League bosses eye southern frontier in expansion strategies.

By JEFF DUNNE.
24 March 1997
The Australian

AS rival rugby league competitions eye Melbourne as prime territory for expansion, JEFF DUNNE writes that any northern raid on the Australian Football League heartland could be fraught with complications. WITH 22 rugby league teams spread across two competitions and most of Australasia it's hard to think there would be any frontiers left for the 13-a-side code to conquer.

But there is one out there, even though it's not that easy to see where it fits in given the image both Super League and the ARL are portraying at the moment.

A quick peek at the new competition's "Two Tribes" advertisement and you could conclude space was the next frontier to be conquered.
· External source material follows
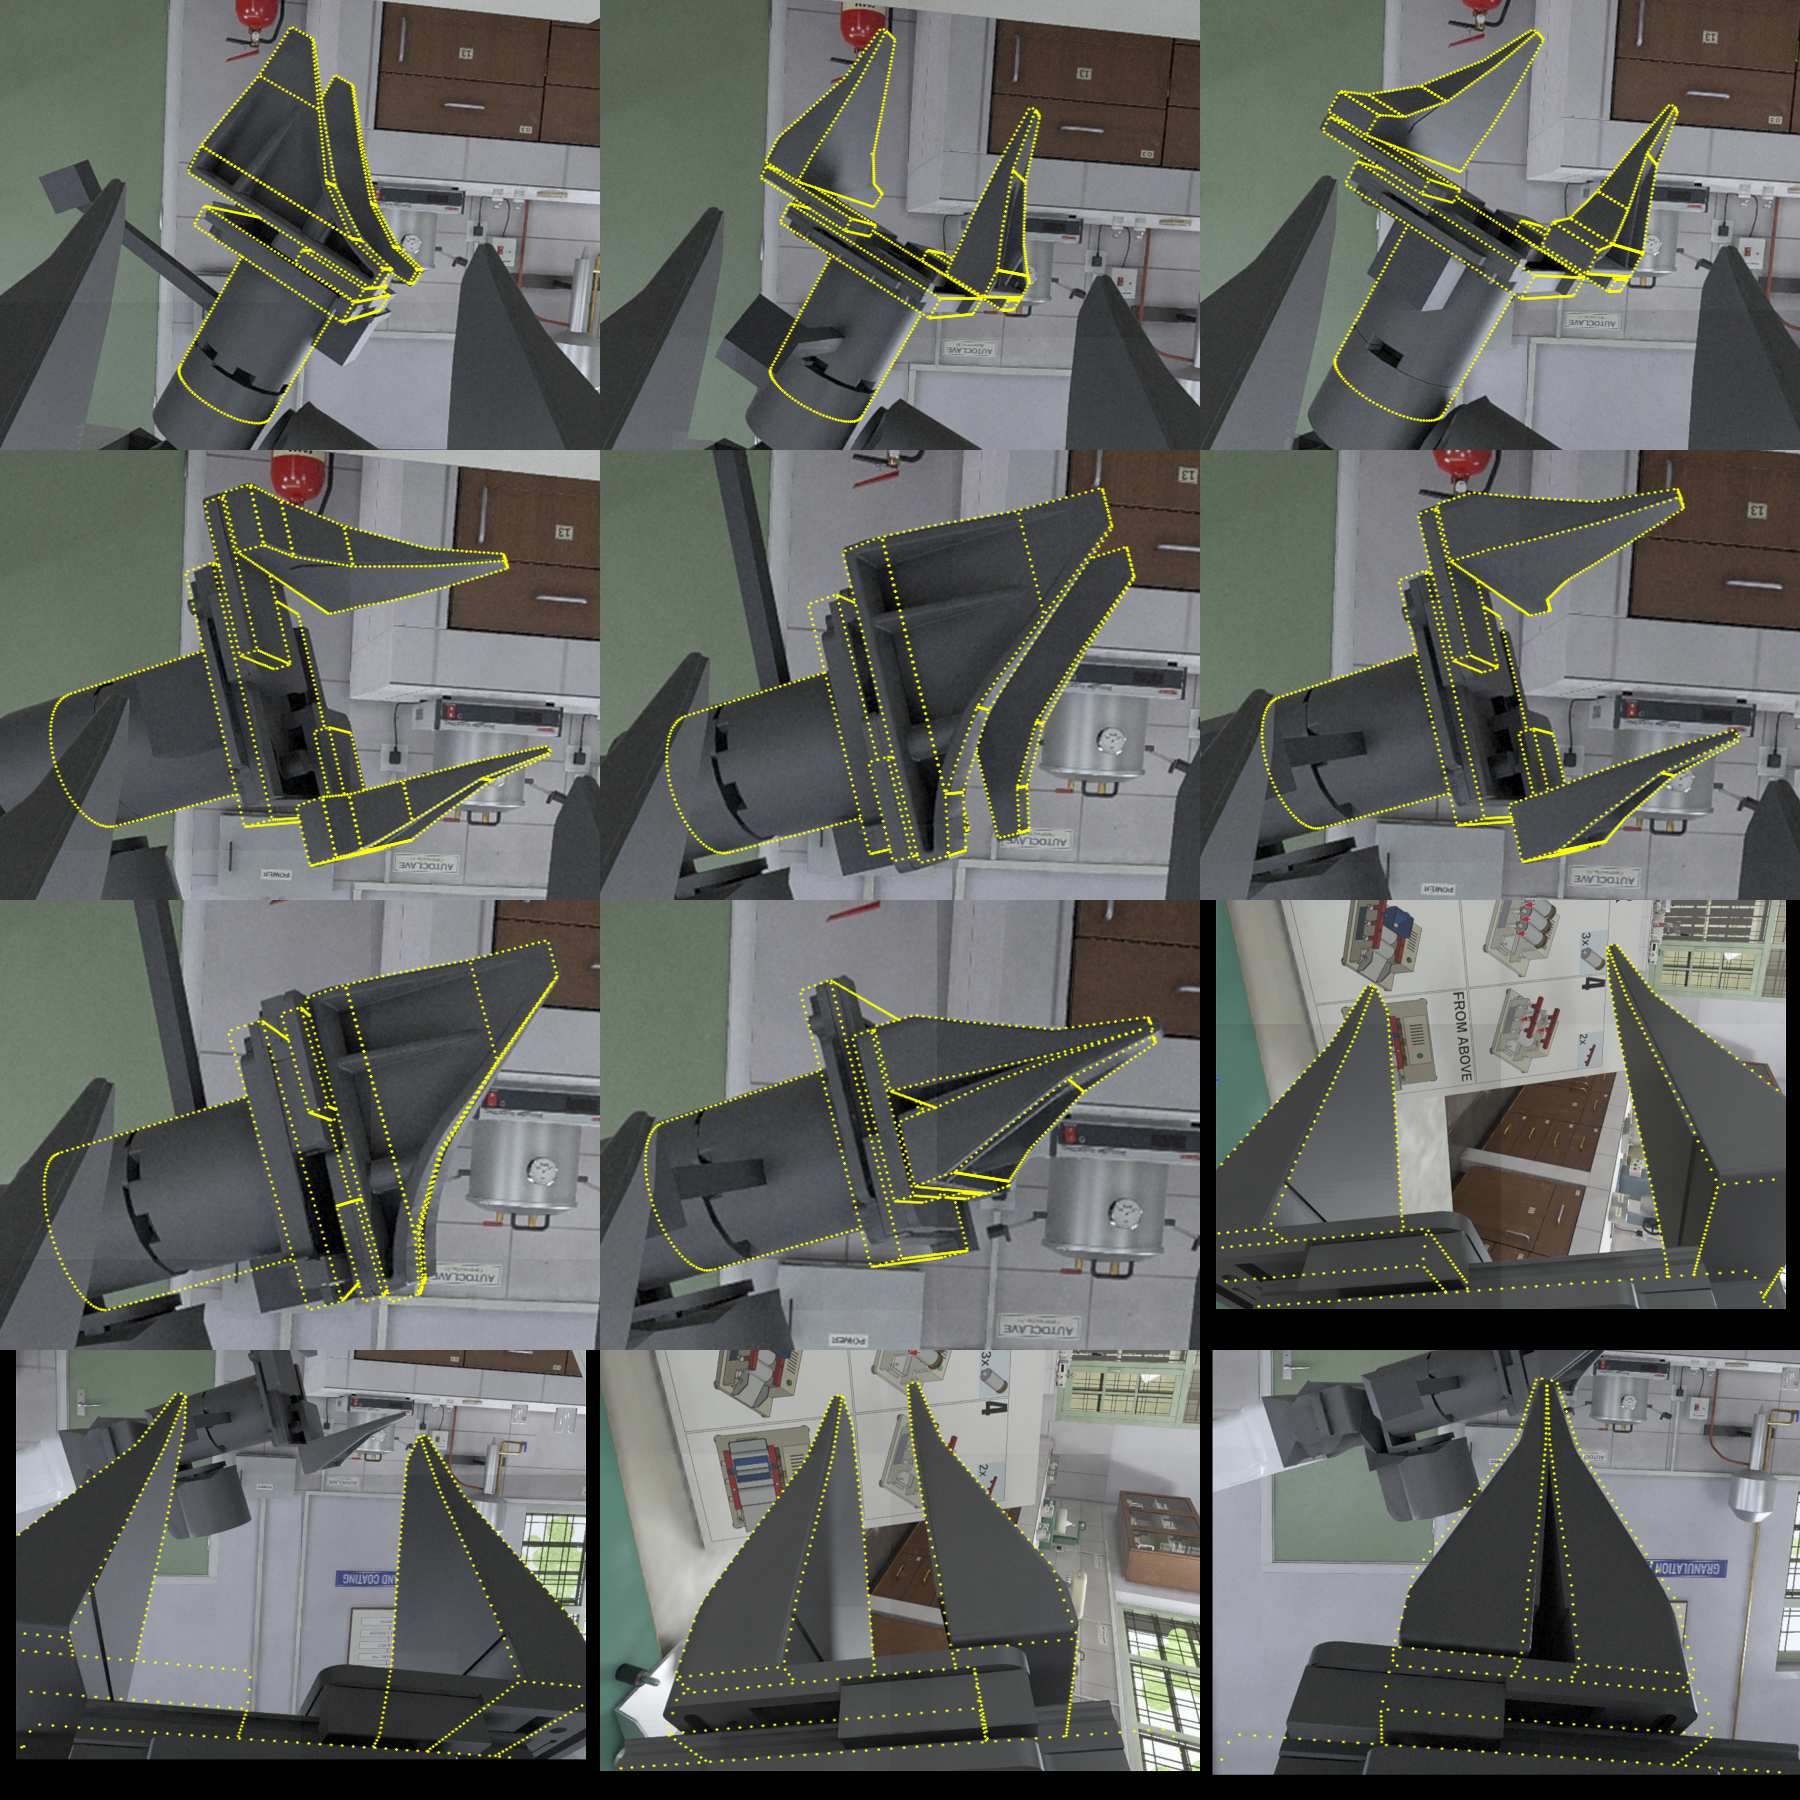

The ARL in contrast is happy to be exploring their own backyard. The "It's my game" campaign suggests they're not too worried about what's over the next door neighbour's fence.

But somewhere in between outerspace and Sydney's suburbia remains Melbourne.

The southern capital is seen as a veritable pot of gold there for the taking despite the fact rainbows are a rare event in rugby league these days.

"With the sort of corporate players you've got down there you're looking at four to five million in sponsorship off the bat," Balmain chief executive Danny Munk said.

Munk knows the market as well as any having explored the possibility of relocating the Tigers to Melbourne.

"You could challenge Brisbane or Auckland with that sort of money and over a period the market has the potential to yield $10 million or more," Munk said.

Big stakes indeed. But it's never as simple as money.

The NSWRL board, which administers the ARL, will receive a recommendation from chief executive Neil Whittaker at a meeting tomorrow on whether to establish an outpost in the southern frontier in 1998.

Super League is not that close to making a decision and will not be rushed into making one, but for either organisation it's a move fraught with complications.

One thing they both agree on, and many south of the border do too, is that Melbourne is ready for rugby league.

The waters have been tested with club games over the past few years and the ever successful State of Origin incursions.

The odds of survival are good, good enough for the chance to be taken now according to AFL great Ron Barassi.

"I've always thought rugby league would be a success in Melbourne.

They've got to start down here sometime and the earlier the better," Barassi says.

"Melburnians love their sport and I'm sure they'd get behind rugby league. But they won't accept rubbish and that's the key to it."

Whittaker agrees. The ARL can hardly afford to go in and wait five years for a club to be successful.

"For the long-term interests of the game we've got to have a team in Melbourne. But if we go there we've got to have a successful team straight away, we can't go down there and struggle for a few years," Whittaker said.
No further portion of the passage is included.